Дина уже одета, на ней красная кофта и серые брючки. Я раньше не замечала, что Дина вообще-то довольно стройная… Неужели и я выгляжу в больничной робе как кулема?
Сажусь в кровати. Мне намного лучше. Из кухни пахнет чем-то вкусным, молочным. На тахте, где спала Дина, сложены в уголке простыня, подушка и плед.
Дина подходит с градусником:
– Давай-ка померяем.
Хочет сунуть градусник мне под мышку через вырез футболки.
– У-у, мокрая вся, вспотела как! Это хорошо. Переодеться надо.
Она откладывает градусник, выдвигает ящик комода – освоилась у меня. Достает чистую футболку и, держа ее наготове, подходит ко мне, чтобы переодеть. Но я беру футболку из ее рук.
– В душ пойду.
– Какой душ! Вчера было тридцать девять! С ума сошла?..
– Это без душа я уже с ума схожу… Ничего, мне лучше сегодня.
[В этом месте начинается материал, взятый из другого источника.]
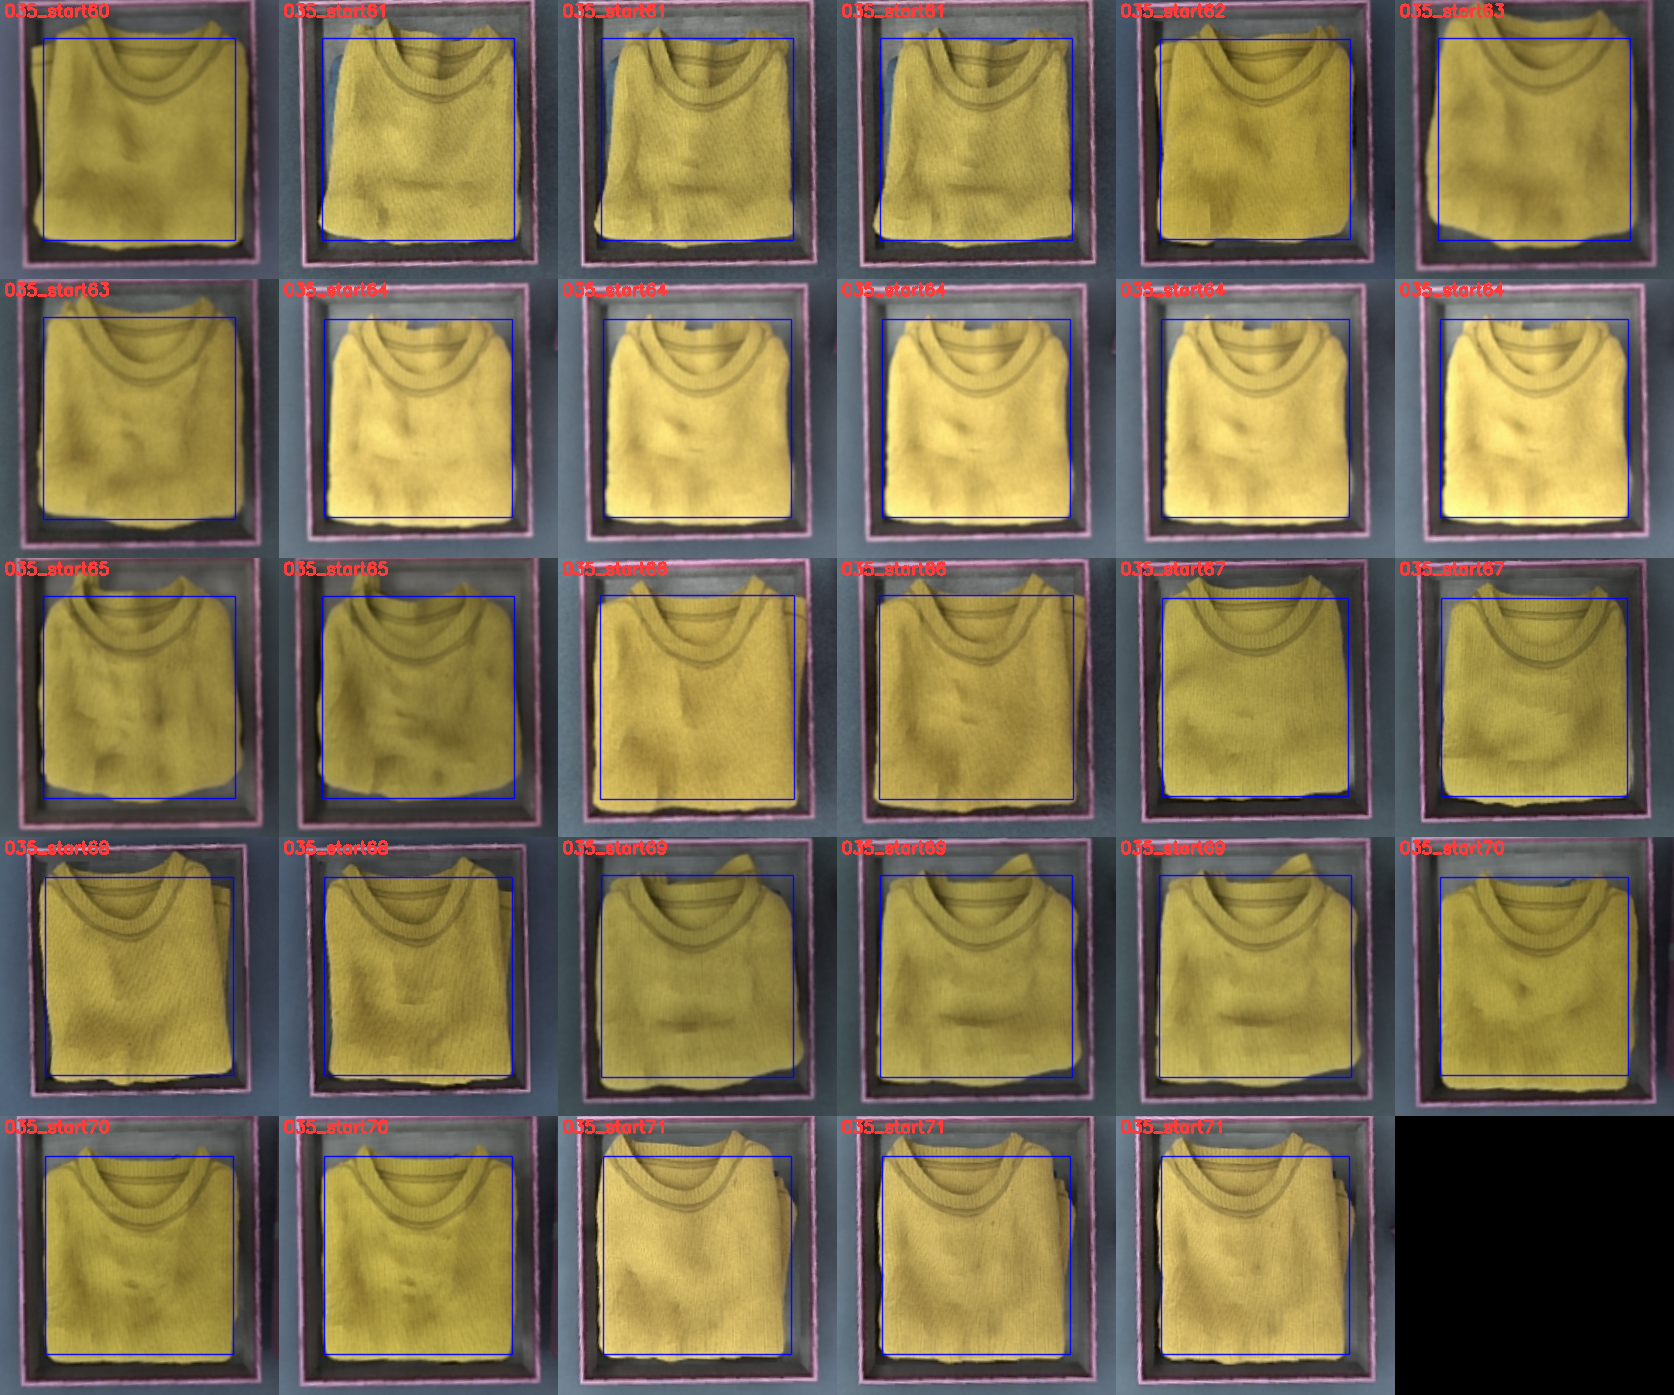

В душе делаю такую горячую воду, какую только могу выдержать. Верчусь под обжигающими струями, заслоняюсь от них ладонями. Почему я заставляю себя терпеть? Не могу до конца объяснить даже себе. Но так было всегда… Помню, лет в десять жила с мамой на даче. За дачами в овражке был малинник. И мы всей ватагой паслись в нем каждый день. Самая спелая малина росла на дне овражка вперемешку с гигантской жирной крапивой. Никто туда не решался лезть. А я лезла, да еще в открытом сарафане. Там можно было рвать ягоды горстями. Сок тек по рукам, крапива жгла мне плечи, локти, подмышки, кусала за ноги, и от этого малина казалась еще слаще. Я шла домой объевшаяся малины, вся в красных волдырях. Другие дети смотрели на меня как на чокнутую… А я не чокнутая, и мне не нравится, когда больно, но это… Это какой-то азарт, желание доказать себе и всем, что я сильнее боли, что могу ее покорить, подчинить. И малина казалась такой сладкой не потому, что жгла крапива, а потому, что ягоды были только моими, а крапива охраняла их для меня!